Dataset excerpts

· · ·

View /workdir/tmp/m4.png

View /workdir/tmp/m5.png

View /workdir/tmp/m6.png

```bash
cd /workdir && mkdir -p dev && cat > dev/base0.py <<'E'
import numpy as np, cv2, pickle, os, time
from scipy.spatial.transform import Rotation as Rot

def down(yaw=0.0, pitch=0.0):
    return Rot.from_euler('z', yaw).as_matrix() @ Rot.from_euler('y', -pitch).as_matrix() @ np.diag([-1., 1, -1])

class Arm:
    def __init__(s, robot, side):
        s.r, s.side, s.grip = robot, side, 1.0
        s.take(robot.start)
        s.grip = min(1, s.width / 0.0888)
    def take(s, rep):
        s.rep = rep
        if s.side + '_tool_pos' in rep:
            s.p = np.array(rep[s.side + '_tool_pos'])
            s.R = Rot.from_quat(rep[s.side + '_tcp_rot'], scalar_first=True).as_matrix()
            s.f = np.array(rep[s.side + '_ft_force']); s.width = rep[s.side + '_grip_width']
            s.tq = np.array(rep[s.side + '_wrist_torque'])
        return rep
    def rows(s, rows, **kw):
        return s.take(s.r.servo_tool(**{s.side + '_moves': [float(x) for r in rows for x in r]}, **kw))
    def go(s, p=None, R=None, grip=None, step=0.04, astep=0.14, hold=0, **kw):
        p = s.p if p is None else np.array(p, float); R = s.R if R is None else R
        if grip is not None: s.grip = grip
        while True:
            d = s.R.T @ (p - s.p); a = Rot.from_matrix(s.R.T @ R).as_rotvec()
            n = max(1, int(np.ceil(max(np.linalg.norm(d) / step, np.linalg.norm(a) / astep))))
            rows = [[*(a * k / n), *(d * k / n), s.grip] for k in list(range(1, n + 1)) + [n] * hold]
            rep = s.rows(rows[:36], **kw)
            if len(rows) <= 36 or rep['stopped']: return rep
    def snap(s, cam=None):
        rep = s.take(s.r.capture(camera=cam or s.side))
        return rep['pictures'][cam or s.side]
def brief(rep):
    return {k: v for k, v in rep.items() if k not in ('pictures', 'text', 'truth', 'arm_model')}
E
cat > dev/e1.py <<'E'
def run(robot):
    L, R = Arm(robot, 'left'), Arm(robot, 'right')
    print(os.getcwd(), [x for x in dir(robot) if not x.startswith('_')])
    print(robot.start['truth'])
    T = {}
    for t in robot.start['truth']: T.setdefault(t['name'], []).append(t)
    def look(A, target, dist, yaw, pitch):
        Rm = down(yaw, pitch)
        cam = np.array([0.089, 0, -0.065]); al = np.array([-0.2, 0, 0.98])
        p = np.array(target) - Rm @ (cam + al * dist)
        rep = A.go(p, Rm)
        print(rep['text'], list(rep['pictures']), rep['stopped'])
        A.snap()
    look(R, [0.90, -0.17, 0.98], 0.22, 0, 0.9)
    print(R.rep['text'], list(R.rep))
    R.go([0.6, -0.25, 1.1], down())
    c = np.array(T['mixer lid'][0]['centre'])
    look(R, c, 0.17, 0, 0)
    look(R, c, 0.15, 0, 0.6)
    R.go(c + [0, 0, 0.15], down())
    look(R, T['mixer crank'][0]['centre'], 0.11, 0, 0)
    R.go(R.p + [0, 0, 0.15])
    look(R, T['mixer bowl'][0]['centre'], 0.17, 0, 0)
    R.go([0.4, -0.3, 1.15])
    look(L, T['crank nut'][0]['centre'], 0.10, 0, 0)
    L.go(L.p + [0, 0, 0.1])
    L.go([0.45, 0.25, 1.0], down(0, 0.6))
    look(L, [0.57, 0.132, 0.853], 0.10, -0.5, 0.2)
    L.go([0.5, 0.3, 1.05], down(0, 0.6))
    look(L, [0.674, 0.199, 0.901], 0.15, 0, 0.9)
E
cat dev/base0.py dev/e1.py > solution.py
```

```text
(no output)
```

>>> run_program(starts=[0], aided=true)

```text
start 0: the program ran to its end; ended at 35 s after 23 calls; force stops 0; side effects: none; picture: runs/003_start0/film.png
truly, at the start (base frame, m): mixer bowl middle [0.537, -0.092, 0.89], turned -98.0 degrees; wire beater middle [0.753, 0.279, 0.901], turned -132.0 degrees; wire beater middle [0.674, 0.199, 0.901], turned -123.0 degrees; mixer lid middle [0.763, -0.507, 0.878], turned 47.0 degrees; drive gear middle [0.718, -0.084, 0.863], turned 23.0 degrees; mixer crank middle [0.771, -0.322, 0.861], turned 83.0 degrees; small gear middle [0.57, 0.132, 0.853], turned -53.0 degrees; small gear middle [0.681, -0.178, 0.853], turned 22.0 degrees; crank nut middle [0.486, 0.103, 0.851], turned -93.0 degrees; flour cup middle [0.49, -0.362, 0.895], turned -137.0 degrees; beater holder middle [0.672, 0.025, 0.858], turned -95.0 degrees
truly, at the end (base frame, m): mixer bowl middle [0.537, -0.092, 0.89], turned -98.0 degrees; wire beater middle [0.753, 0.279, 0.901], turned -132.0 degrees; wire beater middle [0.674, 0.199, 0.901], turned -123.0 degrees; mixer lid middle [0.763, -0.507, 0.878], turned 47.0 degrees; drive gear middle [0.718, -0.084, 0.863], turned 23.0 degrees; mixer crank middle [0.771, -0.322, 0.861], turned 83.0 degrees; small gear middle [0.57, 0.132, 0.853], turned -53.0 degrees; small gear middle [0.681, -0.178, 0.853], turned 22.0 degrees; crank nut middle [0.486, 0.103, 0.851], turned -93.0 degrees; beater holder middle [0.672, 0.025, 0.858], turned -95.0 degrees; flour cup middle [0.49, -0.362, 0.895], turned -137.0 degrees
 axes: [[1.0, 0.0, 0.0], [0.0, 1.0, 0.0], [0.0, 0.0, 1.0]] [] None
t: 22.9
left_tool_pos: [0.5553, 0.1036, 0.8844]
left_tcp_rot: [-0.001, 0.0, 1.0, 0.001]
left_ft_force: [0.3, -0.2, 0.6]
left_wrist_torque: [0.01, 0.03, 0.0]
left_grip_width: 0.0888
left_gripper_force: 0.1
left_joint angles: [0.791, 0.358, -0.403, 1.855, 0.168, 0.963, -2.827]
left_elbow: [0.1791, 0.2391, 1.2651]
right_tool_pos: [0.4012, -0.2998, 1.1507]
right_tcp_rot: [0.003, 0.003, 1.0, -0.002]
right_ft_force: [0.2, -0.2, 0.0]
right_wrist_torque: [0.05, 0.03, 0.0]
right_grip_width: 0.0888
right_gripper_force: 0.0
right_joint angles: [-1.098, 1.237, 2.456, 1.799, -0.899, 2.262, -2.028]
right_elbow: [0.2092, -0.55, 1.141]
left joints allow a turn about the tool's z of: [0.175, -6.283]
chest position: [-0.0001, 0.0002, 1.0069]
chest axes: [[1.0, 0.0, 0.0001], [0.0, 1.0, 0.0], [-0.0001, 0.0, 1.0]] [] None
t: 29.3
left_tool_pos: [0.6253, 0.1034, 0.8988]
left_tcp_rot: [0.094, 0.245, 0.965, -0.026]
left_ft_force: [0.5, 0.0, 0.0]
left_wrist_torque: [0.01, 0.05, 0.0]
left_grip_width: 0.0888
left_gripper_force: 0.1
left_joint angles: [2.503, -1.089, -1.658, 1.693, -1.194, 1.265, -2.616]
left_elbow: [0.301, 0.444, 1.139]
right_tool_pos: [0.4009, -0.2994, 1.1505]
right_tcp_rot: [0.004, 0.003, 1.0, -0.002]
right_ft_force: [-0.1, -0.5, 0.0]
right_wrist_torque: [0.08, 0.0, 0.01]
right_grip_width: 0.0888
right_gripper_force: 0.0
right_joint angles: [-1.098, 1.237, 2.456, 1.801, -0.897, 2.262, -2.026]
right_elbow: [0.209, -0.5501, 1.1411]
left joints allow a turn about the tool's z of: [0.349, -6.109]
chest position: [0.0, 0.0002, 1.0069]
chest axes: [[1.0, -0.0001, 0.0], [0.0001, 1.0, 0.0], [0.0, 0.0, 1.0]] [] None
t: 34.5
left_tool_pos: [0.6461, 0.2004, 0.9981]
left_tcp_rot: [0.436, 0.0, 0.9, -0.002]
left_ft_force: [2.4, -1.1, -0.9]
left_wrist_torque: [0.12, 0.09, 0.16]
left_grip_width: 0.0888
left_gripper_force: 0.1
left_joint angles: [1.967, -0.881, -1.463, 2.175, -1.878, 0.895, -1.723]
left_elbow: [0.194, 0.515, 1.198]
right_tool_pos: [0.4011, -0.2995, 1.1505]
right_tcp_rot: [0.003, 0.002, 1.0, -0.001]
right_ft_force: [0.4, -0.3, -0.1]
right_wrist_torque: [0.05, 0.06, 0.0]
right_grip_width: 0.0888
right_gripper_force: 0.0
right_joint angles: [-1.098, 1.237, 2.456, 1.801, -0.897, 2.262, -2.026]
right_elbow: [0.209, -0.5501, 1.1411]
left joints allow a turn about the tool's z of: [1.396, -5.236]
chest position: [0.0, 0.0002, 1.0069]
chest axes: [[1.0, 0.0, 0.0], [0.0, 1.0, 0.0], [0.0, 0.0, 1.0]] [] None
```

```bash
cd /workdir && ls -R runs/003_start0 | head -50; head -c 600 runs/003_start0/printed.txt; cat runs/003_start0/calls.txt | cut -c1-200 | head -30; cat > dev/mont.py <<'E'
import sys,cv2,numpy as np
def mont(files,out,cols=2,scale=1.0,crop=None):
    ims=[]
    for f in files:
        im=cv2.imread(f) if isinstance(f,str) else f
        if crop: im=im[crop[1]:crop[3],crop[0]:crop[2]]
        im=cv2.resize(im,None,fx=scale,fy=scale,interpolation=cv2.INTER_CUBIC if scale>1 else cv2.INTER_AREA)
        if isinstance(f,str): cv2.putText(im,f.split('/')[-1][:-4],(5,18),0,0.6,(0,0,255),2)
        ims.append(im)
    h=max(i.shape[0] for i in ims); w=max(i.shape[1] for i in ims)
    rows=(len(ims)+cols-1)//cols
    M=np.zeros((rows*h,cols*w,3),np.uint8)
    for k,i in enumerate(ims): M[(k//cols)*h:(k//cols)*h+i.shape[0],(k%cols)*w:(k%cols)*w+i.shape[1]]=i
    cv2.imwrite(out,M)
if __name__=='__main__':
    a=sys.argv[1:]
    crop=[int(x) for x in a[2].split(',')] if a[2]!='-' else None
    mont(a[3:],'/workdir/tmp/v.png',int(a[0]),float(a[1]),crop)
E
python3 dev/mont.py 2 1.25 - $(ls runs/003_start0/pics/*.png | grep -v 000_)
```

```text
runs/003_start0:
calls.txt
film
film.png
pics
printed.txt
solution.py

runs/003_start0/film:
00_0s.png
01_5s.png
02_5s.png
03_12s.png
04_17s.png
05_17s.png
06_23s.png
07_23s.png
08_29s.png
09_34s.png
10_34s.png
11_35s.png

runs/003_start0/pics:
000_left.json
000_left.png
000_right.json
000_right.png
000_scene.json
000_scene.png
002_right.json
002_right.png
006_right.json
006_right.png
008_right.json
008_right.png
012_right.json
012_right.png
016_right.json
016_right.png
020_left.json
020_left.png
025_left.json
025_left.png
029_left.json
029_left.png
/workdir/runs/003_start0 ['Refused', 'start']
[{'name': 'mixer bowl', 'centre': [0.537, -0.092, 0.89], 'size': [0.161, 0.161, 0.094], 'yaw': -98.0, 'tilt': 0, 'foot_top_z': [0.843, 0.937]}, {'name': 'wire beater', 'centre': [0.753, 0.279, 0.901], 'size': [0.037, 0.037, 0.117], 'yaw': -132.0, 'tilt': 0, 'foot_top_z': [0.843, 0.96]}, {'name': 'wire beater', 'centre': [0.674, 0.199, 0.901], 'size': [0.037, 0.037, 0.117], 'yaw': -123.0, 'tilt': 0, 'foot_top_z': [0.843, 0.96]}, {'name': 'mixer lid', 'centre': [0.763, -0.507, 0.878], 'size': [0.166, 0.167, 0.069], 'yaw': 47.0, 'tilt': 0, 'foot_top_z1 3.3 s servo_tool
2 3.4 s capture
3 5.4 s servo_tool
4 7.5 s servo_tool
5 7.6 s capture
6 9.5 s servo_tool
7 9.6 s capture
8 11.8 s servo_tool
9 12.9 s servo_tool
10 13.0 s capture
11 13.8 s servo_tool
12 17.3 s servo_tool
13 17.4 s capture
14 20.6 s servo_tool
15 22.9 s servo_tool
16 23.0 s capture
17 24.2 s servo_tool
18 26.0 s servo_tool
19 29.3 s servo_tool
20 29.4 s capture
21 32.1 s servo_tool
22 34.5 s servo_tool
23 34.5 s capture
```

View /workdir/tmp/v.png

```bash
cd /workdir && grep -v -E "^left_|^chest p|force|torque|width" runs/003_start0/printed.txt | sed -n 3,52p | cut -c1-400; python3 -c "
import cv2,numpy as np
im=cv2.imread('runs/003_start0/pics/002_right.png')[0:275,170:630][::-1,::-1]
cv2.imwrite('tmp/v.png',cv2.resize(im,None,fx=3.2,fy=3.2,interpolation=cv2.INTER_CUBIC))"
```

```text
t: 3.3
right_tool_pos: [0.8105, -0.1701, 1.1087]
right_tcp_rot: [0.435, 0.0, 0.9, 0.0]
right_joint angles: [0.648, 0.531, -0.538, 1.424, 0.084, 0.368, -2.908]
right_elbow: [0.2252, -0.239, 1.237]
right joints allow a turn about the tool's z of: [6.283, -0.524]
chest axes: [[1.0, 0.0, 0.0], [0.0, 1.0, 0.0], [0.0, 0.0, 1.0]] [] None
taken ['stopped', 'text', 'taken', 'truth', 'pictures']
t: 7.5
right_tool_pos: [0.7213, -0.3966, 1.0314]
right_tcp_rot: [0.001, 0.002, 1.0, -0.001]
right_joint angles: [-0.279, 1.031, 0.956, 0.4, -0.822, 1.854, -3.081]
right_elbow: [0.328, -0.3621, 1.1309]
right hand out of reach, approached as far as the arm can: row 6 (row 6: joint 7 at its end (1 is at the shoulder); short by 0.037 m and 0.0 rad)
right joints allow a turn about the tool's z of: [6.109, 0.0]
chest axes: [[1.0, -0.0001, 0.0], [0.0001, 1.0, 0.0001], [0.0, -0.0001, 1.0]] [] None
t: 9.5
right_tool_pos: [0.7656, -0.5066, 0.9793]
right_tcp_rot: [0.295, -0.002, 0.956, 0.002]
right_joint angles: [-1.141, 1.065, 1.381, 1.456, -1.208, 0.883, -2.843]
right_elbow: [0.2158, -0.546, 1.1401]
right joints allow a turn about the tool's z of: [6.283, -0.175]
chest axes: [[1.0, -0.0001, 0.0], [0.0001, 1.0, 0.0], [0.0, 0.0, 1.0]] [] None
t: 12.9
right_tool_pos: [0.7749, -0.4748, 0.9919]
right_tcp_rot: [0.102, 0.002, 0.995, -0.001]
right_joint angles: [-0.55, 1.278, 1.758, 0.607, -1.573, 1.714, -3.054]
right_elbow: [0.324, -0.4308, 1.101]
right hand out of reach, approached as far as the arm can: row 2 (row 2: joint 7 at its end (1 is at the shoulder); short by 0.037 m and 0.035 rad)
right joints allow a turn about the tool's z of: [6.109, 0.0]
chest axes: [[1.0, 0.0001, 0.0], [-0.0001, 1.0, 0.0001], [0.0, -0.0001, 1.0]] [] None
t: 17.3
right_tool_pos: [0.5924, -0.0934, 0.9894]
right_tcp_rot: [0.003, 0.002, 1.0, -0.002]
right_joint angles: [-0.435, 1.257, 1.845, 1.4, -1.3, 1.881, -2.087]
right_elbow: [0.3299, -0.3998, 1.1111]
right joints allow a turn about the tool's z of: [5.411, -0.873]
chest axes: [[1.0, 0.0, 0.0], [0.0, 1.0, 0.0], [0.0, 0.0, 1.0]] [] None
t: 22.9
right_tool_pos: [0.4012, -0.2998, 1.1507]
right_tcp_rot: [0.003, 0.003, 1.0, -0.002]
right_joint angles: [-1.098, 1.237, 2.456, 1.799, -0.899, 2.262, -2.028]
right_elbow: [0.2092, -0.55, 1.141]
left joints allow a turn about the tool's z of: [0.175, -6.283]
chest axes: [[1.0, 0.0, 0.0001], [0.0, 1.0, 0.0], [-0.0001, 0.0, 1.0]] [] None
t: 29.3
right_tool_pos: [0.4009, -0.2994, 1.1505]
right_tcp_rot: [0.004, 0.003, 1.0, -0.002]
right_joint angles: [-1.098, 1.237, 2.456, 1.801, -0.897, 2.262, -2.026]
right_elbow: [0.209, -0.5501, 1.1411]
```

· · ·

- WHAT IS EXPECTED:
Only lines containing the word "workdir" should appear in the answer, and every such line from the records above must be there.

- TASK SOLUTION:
View /workdir/tmp/m4.png
View /workdir/tmp/m5.png
View /workdir/tmp/m6.png
cd /workdir && mkdir -p dev && cat > dev/base0.py <<'E'
cd /workdir && ls -R runs/003_start0 | head -50; head -c 600 runs/003_start0/printed.txt; cat runs/003_start0/calls.txt | cut -c1-200 | head -30; cat > dev/mont.py <<'E'
    mont(a[3:],'/workdir/tmp/v.png',int(a[0]),float(a[1]),crop)
/workdir/runs/003_start0 ['Refused', 'start']
View /workdir/tmp/v.png
cd /workdir && grep -v -E "^left_|^chest p|force|torque|width" runs/003_start0/printed.txt | sed -n 3,52p | cut -c1-400; python3 -c "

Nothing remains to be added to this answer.